Guess I just needed to see it through someone else's eyes.
Nuv nu,
~ Your darling daughter
Mommie Dearest,
I'm glad you got the Mother's Day present -- I'm sorry I'm such a bad daughter that it took me three full months to get it to you. I know I told you I am sorry over the phone, and apologized for being such a bad daughter, but you didn't say anything in response, which leads me to believe you believe I am a bad daughter. I guess I deserve it -- I have to assume that however much that lack of response hurt me, you must be more hurt that you have such an ungrateful child.

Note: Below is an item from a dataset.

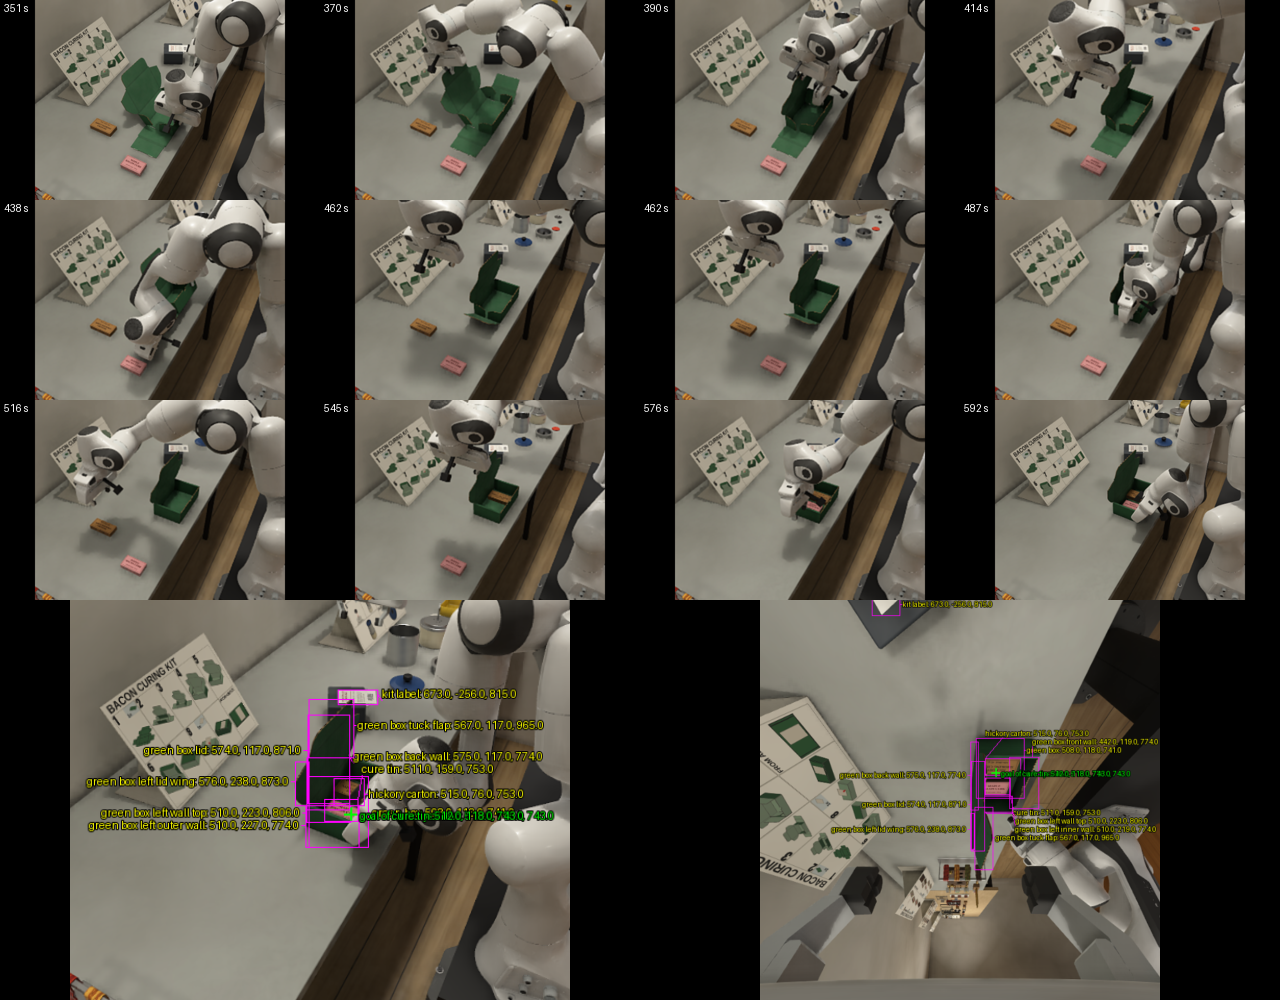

I guess you still love me a little, though, since you offered to help pay for the wedding. I understand that you don't want there to be alcohol, since you don't drink -- I wish I could make you understand that wanting an open bar for our wedding does not make us bad people, nor do we have a bunch of lush friends. I hope that it clicked when I told you that wedding-ettiquite books said it is rude to make guests pay for their drinks. I don't know what else to do. I wish we did not need the financial assistance on the wedding, so that I could refuse the offer, but we do need it, so I guess that means we have to suck it up and honor the stipulations that come along with the money. Beggars can't be choosers, grandma always said.
Do you think I'm a bad daughter because I live so far away? Because I don't visit so often? Or just because I've been so bad about cards & presents lately?